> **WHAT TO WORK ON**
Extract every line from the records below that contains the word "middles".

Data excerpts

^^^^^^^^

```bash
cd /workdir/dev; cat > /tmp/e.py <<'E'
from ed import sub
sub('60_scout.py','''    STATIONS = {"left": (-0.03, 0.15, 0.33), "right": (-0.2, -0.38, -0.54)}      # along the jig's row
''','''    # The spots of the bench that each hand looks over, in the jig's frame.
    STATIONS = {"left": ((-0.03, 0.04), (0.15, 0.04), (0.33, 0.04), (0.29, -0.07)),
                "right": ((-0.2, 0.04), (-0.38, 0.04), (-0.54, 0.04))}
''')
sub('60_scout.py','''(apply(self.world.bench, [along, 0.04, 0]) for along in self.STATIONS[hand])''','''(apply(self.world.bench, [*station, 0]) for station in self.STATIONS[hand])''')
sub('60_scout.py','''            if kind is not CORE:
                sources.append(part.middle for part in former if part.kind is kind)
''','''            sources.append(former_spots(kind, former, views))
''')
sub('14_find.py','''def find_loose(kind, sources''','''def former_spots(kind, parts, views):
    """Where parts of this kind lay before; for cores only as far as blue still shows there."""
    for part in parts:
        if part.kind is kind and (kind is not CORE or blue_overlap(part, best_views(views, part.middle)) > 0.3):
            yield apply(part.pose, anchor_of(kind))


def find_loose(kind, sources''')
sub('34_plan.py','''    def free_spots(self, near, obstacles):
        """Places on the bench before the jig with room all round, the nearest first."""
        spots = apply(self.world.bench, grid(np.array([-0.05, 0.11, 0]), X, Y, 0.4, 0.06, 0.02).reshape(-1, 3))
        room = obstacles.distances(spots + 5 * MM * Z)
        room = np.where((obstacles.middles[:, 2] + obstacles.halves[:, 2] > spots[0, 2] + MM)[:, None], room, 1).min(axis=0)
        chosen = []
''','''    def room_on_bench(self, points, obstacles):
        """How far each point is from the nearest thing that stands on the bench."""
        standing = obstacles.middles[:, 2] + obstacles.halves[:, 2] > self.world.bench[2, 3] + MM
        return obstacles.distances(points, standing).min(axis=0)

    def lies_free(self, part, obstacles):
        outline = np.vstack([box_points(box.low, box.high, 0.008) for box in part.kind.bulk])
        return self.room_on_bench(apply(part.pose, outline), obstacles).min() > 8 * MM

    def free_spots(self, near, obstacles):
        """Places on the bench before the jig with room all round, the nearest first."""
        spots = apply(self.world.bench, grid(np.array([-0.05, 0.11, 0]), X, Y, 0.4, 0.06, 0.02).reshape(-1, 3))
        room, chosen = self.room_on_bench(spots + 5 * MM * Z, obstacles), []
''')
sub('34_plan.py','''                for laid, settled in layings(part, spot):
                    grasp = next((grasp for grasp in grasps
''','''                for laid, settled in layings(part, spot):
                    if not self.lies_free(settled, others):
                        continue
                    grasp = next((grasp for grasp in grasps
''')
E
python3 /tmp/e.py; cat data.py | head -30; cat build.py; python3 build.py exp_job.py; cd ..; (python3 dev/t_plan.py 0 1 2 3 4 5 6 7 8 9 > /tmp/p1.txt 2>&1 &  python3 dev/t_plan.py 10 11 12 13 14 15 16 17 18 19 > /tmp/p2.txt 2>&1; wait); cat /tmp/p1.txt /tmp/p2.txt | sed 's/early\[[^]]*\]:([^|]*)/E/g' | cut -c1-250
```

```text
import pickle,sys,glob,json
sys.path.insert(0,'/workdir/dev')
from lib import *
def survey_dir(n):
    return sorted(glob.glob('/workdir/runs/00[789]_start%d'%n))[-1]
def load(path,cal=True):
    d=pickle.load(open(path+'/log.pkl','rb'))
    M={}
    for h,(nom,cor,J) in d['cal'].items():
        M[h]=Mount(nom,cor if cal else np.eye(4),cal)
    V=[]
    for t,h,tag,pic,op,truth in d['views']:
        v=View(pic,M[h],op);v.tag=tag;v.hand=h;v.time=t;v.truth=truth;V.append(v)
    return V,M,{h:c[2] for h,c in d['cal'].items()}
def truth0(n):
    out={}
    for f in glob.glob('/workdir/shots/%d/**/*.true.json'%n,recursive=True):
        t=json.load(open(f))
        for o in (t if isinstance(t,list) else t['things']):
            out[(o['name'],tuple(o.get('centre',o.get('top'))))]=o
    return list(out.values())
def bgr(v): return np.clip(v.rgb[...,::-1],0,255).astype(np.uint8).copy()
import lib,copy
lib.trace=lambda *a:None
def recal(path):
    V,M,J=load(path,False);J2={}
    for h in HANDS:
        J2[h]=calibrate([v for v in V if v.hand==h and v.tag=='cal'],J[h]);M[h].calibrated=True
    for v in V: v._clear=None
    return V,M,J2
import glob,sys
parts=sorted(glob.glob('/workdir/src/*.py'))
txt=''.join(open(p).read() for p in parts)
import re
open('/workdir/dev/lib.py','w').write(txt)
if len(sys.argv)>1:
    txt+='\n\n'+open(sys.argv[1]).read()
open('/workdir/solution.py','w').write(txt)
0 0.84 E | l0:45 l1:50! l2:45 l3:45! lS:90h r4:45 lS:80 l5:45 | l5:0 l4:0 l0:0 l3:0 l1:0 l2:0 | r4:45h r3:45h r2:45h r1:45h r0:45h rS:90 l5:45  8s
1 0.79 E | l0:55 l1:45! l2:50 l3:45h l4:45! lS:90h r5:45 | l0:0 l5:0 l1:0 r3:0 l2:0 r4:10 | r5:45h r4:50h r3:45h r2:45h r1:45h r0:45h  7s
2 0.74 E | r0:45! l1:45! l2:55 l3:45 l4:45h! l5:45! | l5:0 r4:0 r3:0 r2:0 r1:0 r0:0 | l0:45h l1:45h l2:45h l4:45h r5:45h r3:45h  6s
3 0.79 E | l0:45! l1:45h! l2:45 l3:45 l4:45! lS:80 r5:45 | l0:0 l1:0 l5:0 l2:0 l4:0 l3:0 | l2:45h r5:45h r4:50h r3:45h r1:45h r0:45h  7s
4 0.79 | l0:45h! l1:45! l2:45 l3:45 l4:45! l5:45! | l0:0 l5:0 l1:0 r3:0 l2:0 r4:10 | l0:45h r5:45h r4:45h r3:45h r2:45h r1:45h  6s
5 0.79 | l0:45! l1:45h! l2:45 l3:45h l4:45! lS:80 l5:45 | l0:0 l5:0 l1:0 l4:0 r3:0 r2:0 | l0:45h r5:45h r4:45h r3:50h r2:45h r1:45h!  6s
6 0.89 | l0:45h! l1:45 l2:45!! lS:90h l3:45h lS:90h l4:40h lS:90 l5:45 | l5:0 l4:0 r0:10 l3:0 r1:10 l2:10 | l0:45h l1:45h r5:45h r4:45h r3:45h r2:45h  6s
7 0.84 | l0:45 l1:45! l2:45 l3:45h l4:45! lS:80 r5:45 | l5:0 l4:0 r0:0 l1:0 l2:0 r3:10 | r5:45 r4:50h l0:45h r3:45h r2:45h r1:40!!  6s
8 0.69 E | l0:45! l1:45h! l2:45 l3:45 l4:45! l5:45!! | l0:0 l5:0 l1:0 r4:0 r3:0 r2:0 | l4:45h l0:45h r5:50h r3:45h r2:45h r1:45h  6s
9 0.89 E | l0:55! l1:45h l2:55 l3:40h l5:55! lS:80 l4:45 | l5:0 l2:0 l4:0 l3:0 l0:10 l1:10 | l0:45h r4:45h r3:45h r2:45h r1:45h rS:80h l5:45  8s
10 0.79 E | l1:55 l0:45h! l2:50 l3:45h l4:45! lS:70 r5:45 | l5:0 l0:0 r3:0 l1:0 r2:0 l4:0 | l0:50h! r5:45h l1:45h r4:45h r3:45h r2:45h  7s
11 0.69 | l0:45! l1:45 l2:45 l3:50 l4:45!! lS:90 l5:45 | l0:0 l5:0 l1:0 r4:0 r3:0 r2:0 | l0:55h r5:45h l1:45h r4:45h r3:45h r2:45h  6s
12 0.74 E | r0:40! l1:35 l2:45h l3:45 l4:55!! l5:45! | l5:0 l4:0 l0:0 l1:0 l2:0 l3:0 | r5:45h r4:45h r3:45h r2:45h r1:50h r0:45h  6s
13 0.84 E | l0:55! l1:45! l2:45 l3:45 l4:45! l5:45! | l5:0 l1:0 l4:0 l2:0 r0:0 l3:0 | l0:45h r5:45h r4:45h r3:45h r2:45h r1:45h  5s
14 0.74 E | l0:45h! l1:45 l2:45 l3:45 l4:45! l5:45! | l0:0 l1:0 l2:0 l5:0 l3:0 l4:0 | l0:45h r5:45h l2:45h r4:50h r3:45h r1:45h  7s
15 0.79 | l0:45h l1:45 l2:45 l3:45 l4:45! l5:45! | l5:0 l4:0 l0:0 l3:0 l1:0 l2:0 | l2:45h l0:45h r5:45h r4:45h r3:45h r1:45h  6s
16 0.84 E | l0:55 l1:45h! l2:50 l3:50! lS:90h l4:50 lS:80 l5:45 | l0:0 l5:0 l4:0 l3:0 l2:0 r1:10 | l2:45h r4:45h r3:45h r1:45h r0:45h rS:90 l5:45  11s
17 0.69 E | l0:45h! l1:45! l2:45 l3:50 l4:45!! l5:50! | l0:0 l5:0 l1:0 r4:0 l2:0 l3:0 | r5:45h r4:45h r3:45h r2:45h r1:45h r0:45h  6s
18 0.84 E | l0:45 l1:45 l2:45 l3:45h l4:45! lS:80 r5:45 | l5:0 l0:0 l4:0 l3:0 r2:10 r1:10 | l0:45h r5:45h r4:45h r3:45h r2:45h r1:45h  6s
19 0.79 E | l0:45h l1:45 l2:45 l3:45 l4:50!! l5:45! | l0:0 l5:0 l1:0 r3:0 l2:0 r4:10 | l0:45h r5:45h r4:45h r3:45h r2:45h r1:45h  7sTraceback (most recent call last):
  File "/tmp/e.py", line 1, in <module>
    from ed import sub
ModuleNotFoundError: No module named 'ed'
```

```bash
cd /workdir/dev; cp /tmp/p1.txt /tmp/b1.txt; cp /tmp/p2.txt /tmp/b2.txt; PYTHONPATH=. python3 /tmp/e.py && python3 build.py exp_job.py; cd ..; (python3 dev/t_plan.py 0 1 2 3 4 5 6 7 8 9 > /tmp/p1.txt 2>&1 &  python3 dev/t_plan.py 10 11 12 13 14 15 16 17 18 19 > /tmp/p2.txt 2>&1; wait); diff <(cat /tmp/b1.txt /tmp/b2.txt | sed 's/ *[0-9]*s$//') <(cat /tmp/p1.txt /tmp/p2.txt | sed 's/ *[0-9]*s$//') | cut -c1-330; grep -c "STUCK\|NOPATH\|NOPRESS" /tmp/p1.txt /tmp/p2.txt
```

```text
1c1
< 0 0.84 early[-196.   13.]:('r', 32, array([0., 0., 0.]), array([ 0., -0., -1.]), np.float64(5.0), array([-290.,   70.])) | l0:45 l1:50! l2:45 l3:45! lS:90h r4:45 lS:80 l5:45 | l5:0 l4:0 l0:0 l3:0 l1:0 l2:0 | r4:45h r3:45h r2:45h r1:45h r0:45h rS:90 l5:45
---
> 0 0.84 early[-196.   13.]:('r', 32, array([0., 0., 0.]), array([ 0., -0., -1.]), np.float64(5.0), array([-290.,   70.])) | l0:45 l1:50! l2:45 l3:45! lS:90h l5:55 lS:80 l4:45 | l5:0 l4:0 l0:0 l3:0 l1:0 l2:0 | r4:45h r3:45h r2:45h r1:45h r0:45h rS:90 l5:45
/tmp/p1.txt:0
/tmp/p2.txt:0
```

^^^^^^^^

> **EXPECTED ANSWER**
        room = np.where((obstacles.middles[:, 2] + obstacles.halves[:, 2] > spots[0, 2] + MM)[:, None], room, 1).min(axis=0)
        standing = obstacles.middles[:, 2] + obstacles.halves[:, 2] > self.world.bench[2, 3] + MM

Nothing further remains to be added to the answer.